Breakthrough! Five children receive new ears grown from their own cells

The scientists created reversed 3D-printed replicas of the children’s normal ears and used the replicas to make biodegradable moulds full of tiny holes.

Breakthrough! Five children receive new ears grown from their own cells
Images of the lab-grown ear grafted on one of the children. (Image courtesy: EbioMedicine)

New Delhi: Scientists have made a breakthrough in regenerative medicine after they successfully grew a perfectly compatible ear in a lab and grafted it onto a patient.

Five children have received new ears through the process – a world's first – which uses their own cells combined with a 3D-printed biodegradable mould.

The children, aged between six and nine years, who underwent the experimental surgery were all born with a defect in one ear known as microtia, a condition in which the external ear is small and underdeveloped.

Two-and-a-half years ago, the first child to undergo the procedure showed no signs. The body had rejected or accidentally absorbed the new cells, the Chinese team who developed the procedure wrote when they published their findings in the journal EbioMedicine.

The scientists created reversed 3D-printed replicas of the children’s normal ears and used the replicas to make biodegradable moulds full of tiny holes.

The next step involved the collection of the cartilage cells called chondrocytes from the children’s deformed ears which were used to grow ear-shaped cartilage with the moulds in a lab.

After three months, the ears grown in the lab were grafted on the children as the cartilage cells begin to grow in the shape of the mould, and the mould itself begins to break down.

“It’s a very exciting approach,” Tessa Hadlock, a reconstructive plastic surgeon at the Massachusetts Eye and Ear Infirmary in Boston, told New Scientist, which first reported on the research.

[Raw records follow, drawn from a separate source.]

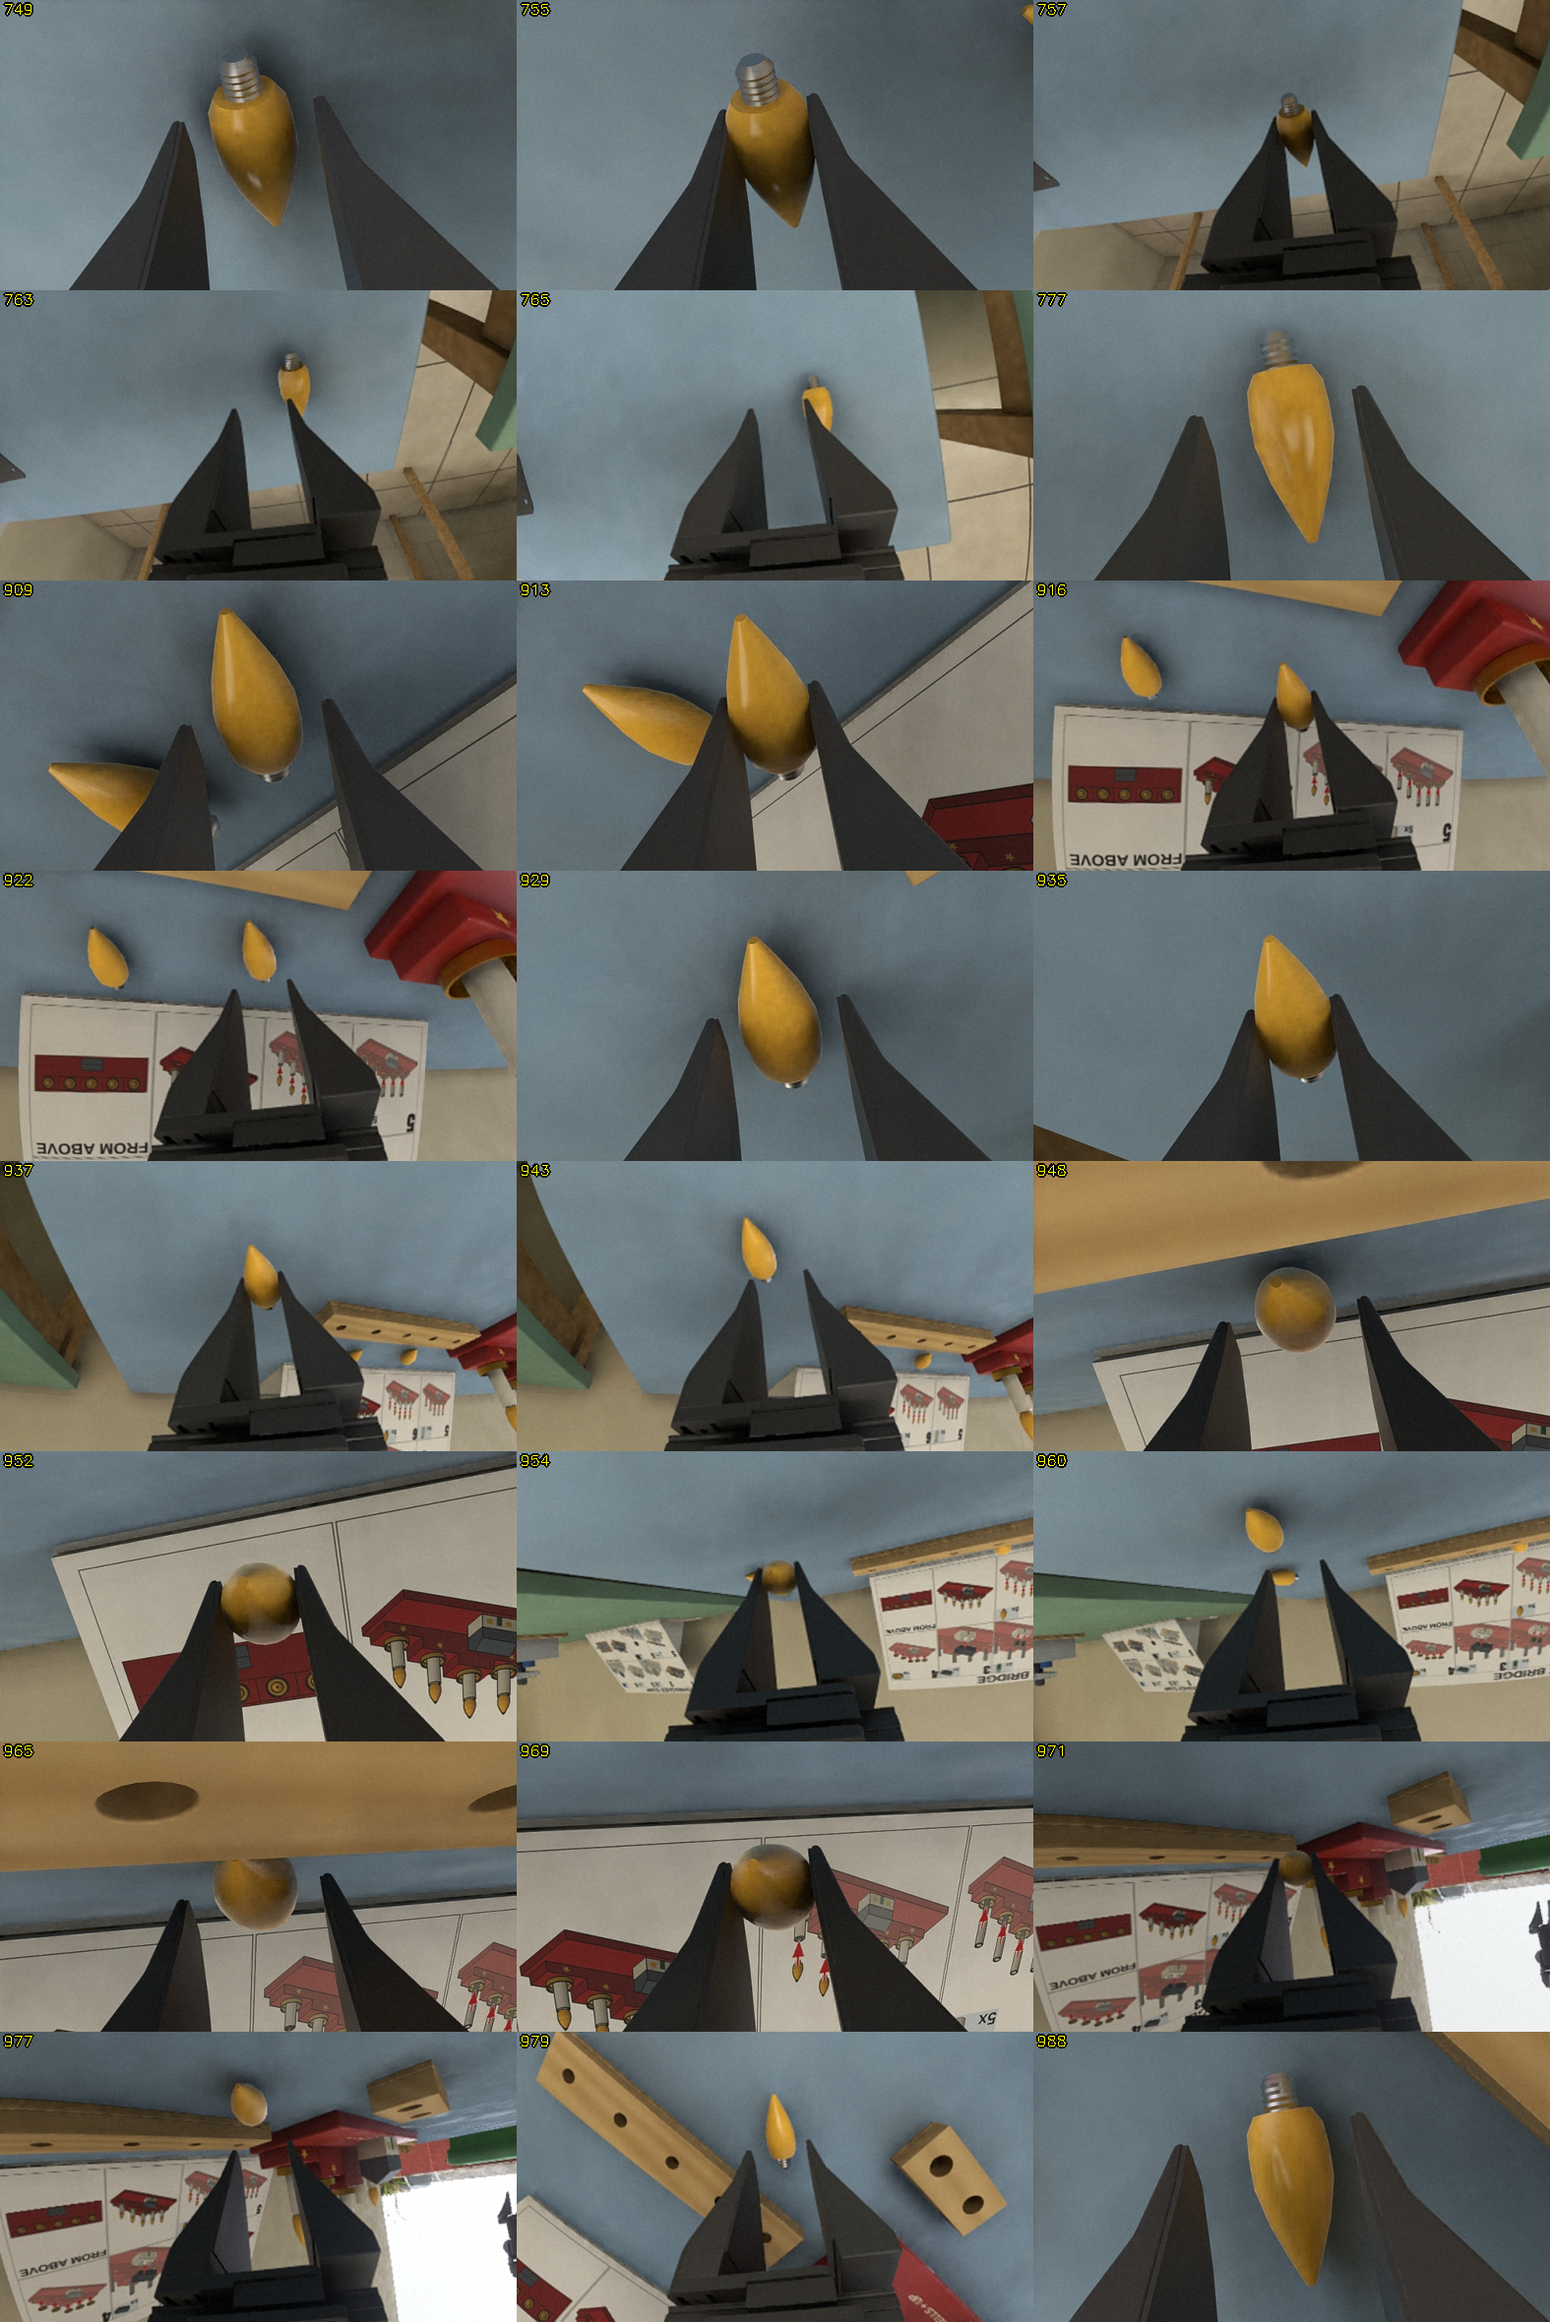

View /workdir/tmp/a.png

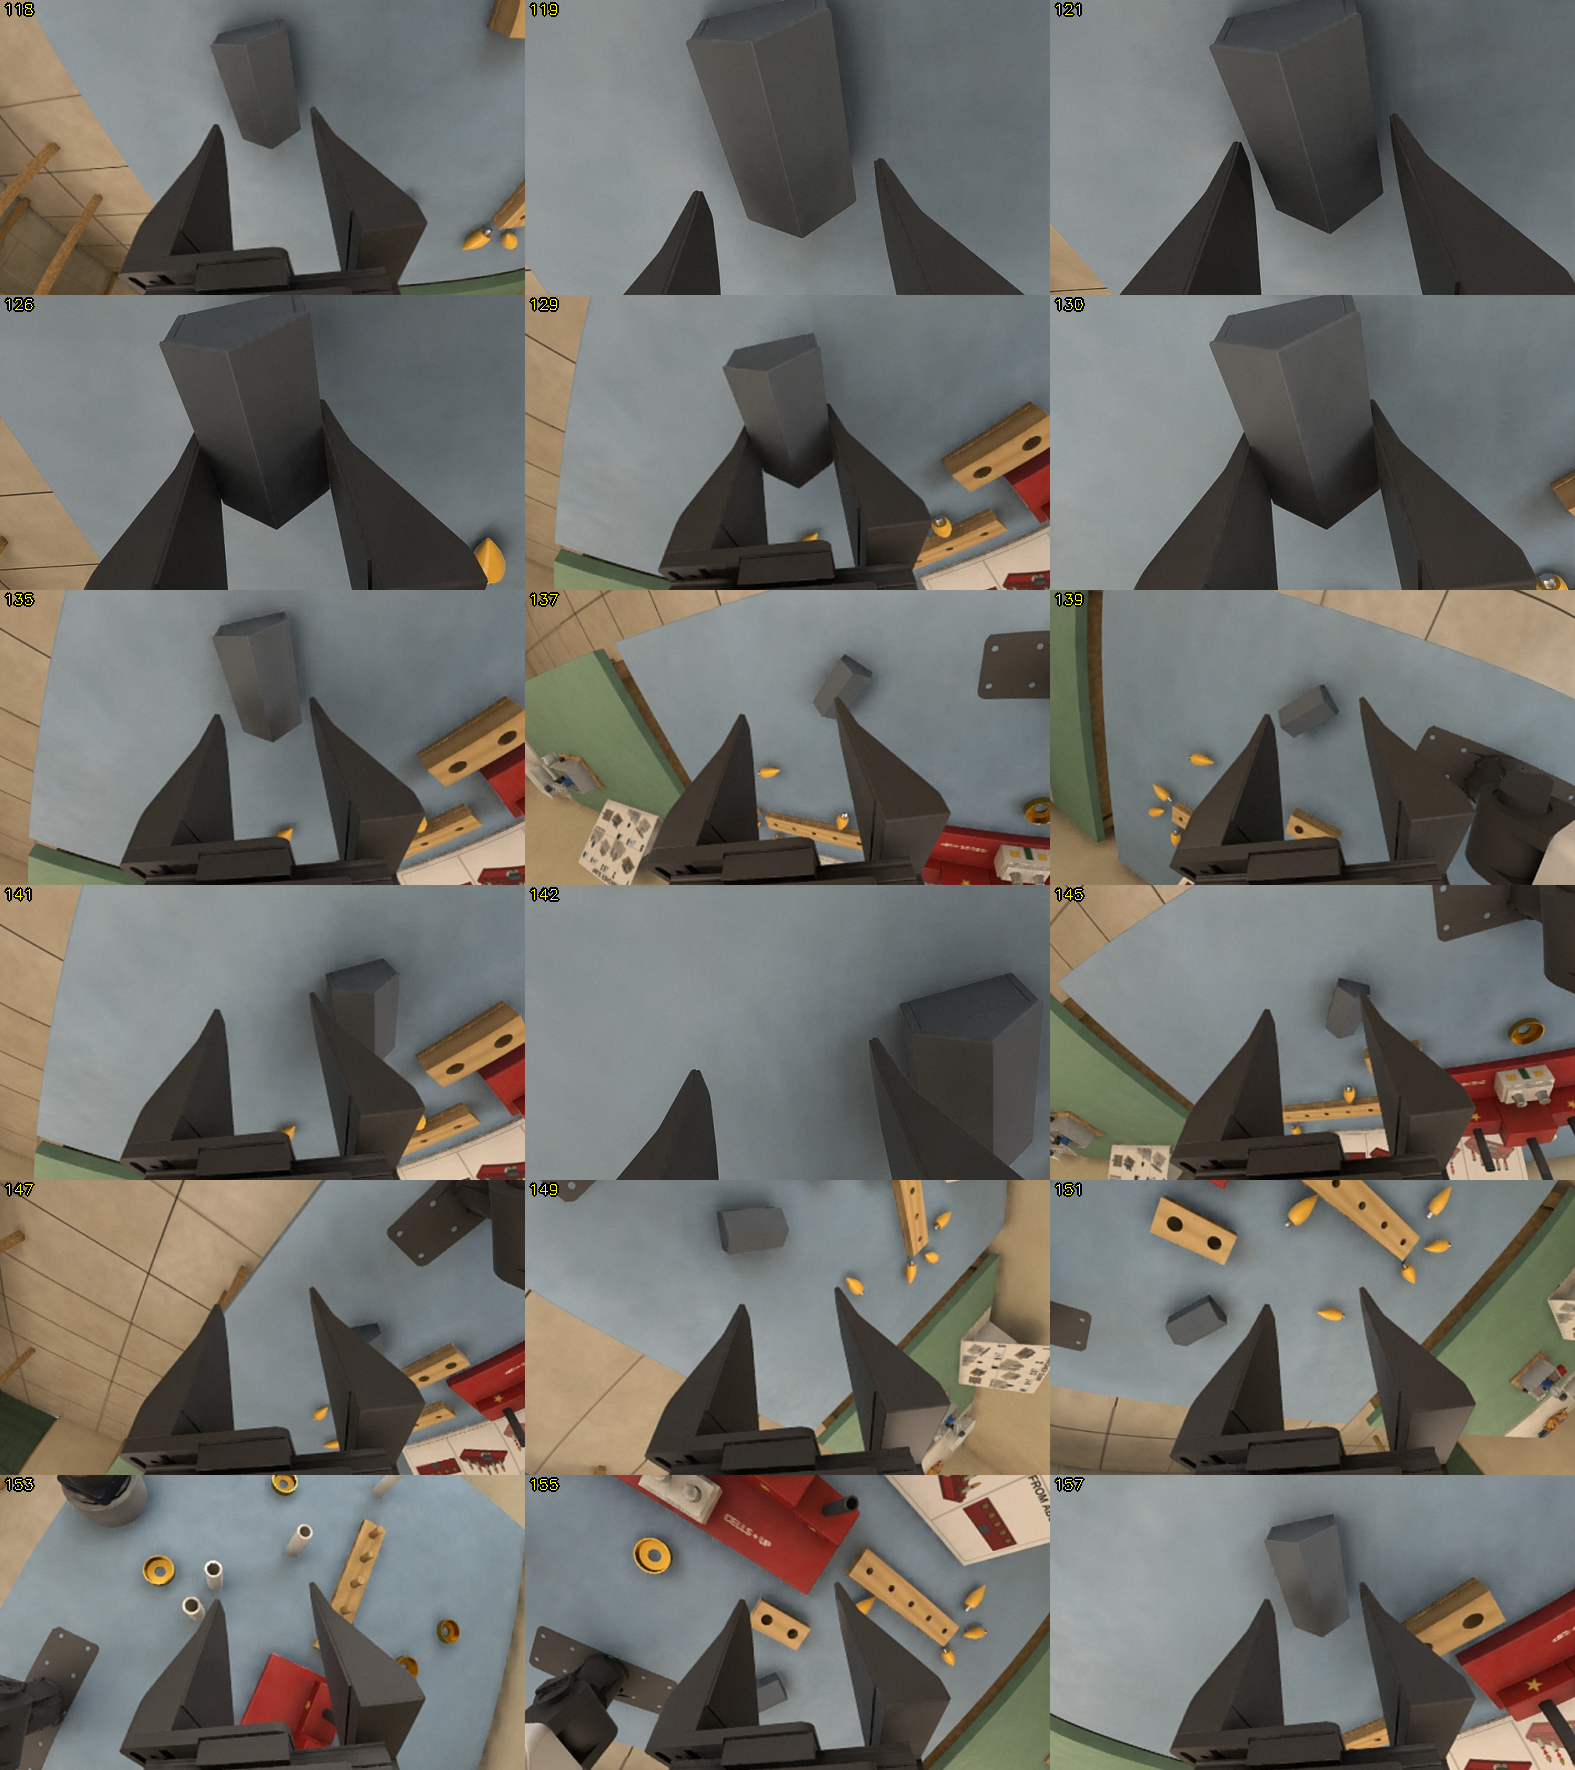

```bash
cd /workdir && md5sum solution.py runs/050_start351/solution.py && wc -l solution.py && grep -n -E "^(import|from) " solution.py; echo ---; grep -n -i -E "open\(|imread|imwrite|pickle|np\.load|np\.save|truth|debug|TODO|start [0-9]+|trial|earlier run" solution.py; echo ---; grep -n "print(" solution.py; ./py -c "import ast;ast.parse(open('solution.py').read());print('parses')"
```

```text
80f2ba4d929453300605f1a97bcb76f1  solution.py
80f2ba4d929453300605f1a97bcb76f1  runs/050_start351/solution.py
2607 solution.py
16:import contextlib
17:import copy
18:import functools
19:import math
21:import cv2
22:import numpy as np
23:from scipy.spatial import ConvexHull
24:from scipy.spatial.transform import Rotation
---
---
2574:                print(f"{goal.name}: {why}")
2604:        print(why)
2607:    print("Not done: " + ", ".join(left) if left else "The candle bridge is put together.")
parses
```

“They’ve shown that it is possible to get close to restoring the ear structure.”

The recipients of the new ears will now be monitored by the scientists for the next five years to evaluate the success of the procedure – whether the ears remain intact after the moulded scaffold has completely broken down – and working to refine the procedure in the hope of producing increasingly natural-looking ears.

The surgery was reportedly inspired by the so-called 'earmouse', a lab mouse which appeared to have a human ear growing on its back.